Claude always returns the same result, but „PRODUCT“ is not a helpful label here.

Mistral / Le Chat

First iteration

{
    "entities": [
        {
            "entity": "camera positions",
            "label": "Equipment"
        },
        {
            "entity": "stable diffusion",
            "label": "Process"
        }
    ]
}

Second Iteration

{
    "entities": [
        {
            "entity": "camera positions",
            "label": "Equipment"
        },
        {
            "entity": "stable diffusion",
            "label": "Process"
        }
    ]
}

Observation

Mistral is not returning any text. It is just JSON and no text. The labels stay the same between iterations. However, the equipment and process remain the same.

Hugginface Model

Using the NER model (dslim/bert-base-NER) hosted at Huggingface yields no complete result because „camera positions for stable diffusion“ is not a proper sentence (result formatted):

[
    {
        "entity": "MISC",
        "word": "Stable Diffusion"
    }
]

Role of temperature

In the context of Large Language Models (LLMs), temperature is a hyperparameter that controls the randomness of the model’s output. A temperature value of 0 means the model will always return the most likely output, while a value closer to 1 makes the output more diverse and less predictable.

The optimal temperature value depends on the specific use case and the desired level of randomness in the model’s output.

Interestingly, it did not influence Claude’s result. This is interesting because changing the temperature does not influence Claude’s results like delivering more diverse results.

Potential architectures

A hybrid approach and a fusion of the results of different LLMs and local AI models could create a more stable result. However, investigating the labels and making an evaluation method would be necessary.

Conclusion

All LLMs identify the entities as reliable but do not classify them correctly and reliably in all cases.
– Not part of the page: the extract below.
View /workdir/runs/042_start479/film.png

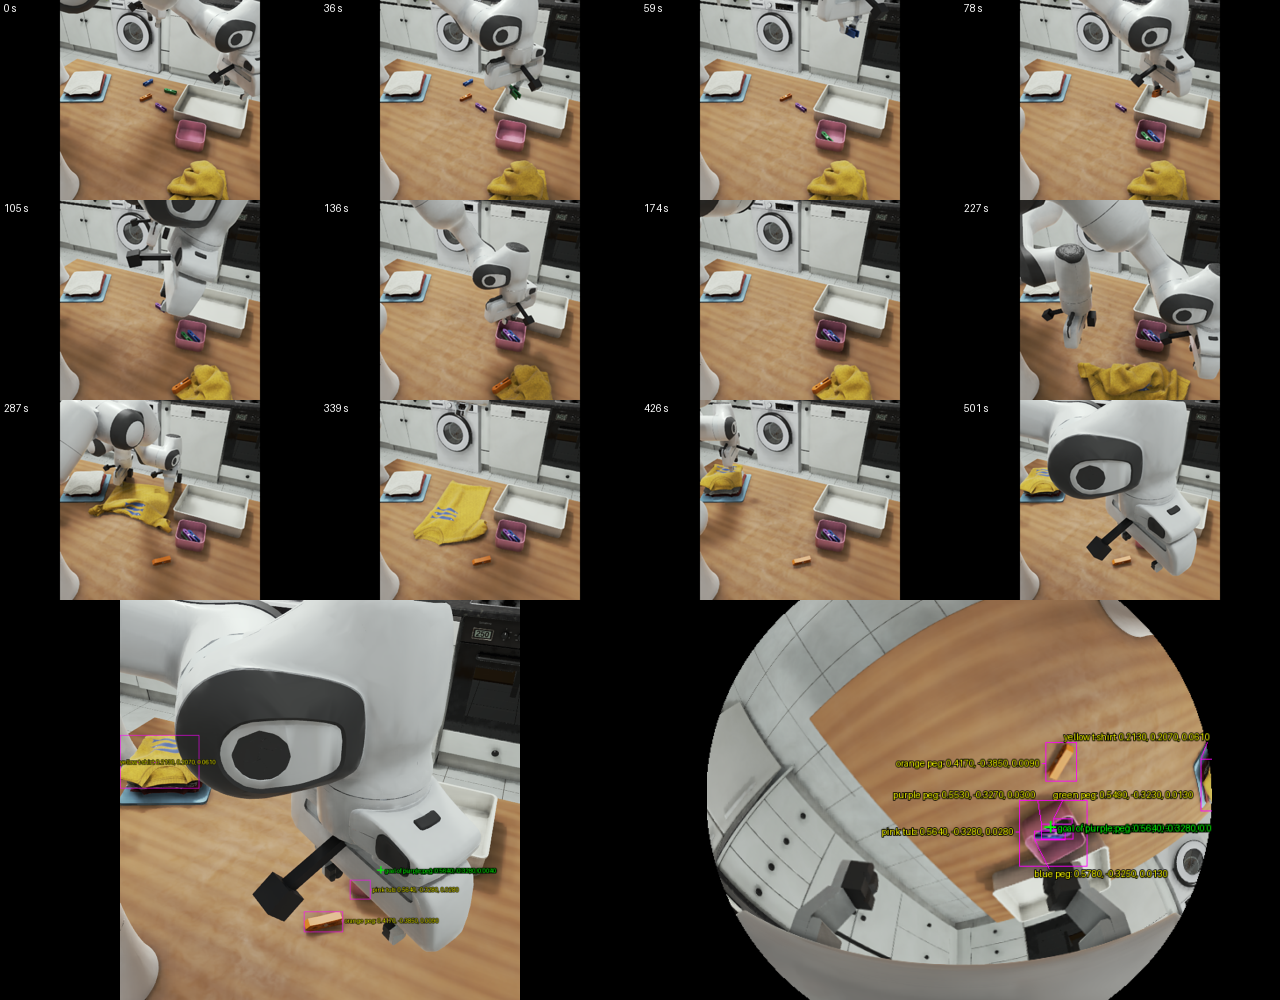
Using a dedicated could make sense if the input consists of whole sentences. However, the classification for new or unknown terms might always be miscellaneous.

From a performance perspective, Mistral was the most responsive, while the performance of a local model depends on the hardware available.

To assess the LLMs’ generalization capabilities, testing them on a larger dataset with more diverse entities and contexts would be beneficial. This would provide a more comprehensive analysis of their performance on NER tasks and their potential usefulness in AI-driven data pipelines.

In conclusion, while LLMs can help quickly generate results on NER tasks, their performance may not be reliable or consistent across different contexts and entity types. Practitioners and researchers working on AI-driven data pipelines should consider the trade-offs between performance, efficiency, and specific requirements when deciding whether to use an LLM or a dedicated NER model.